On Wed, Oct 1, 2008 at 8:12 AM, Jussi-Ville Heiskanen
<cimonavaro(a)gmail.com> wrote:
John Vandenberg wrote:
On Wed, Oct 1, 2008 at 7:14 AM, Jussi-Ville
Heiskanen
<cimonavaro(a)gmail.com> wrote:
geni wrote:
2008/9/30 John Vandenberg
<jayvdb(a)gmail.com>om>:
> Absurd. Most recently written copyright laws are very clear that laws
> and judicial opinions are in the public domain. add Israel and
> Azerbaijan to the growing list appearing in this thread.
>
>
Okey. As I've said I'm more familiar with British based law than
French based (is Azerbaijan Russian based?). The problem is that
British does not have PD laws and has never done so which means that
anyone with an English law based legal system who hasn't updated the
relevant sections will not have PD laws. Rather a lot of countries
have English law based legal systems.
Not okay. This is just absurd. It is ludicrous to assume that every
country which is based on English law, will have jumped over the cliff
after it, and balked from safeguarding itself from copyright silliness.
It was in 1911 that commonwealth countries were given the option of
defining their own copyright laws. As far as I know, all have
radically revised their law, but many still have the 1911 law in
effect for works before the new laws were enacted. Wikisource also
has a project to produce a text of the 1911 copyright act. We need
help proofreading this vital law.
http://en.wikisource.org/wiki/Index:The_copyright_act,_1911,_annotated.djvu
The UK gov only provides a revised edition, which doesnt help us
understand what copyright law is in effect in commonwealth countries
which enacted their own laws at different years, and thus based on
different editions of the UK law. Here is the revised law:
http://www.opsi.gov.uk/RevisedStatutes/Acts/ukpga/1911/cukpga_19110046_en_1
The UK gov only provide originals for a small subset of laws prior to 1998.
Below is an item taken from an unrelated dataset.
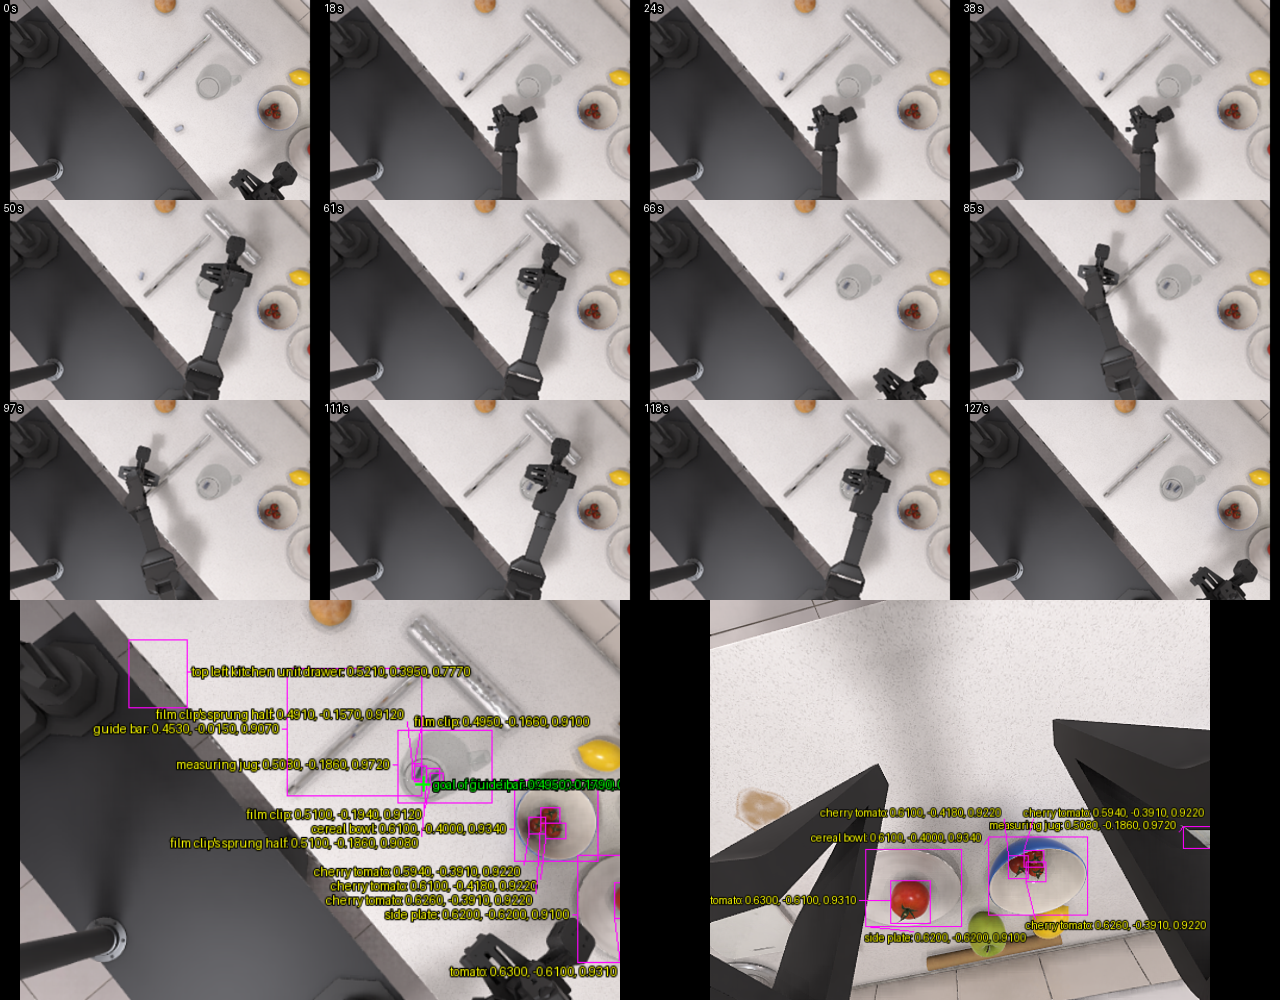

http://www.opsi.gov.uk/acts.htm
--
John V
Heh. This does sort of make me interested in a further enquiry though...
Are all the countries which base their law on the english system still
members of the commonwealth?
Eygpt was granted independence in 1922.
http://en.wikisource.org/wiki/Egyptian_Copyright_Law
South Africa became a republic in 1961.
More can be found here:
http://en.wikipedia.org/wiki/Commonwealth_of_Nations#Termination_of_members…
http://en.wikipedia.org/wiki/List_of_members_of_the_Commonwealth_of_Nations
For that matter, could not, and did not some countries
base their legal
system on the english laws, and never ever were members of the
kingdom/empire/commonwealth in the first place? I could easily imagine a
country devising a legal system modeled after the English legal
framework, which actually never came under the crown itself.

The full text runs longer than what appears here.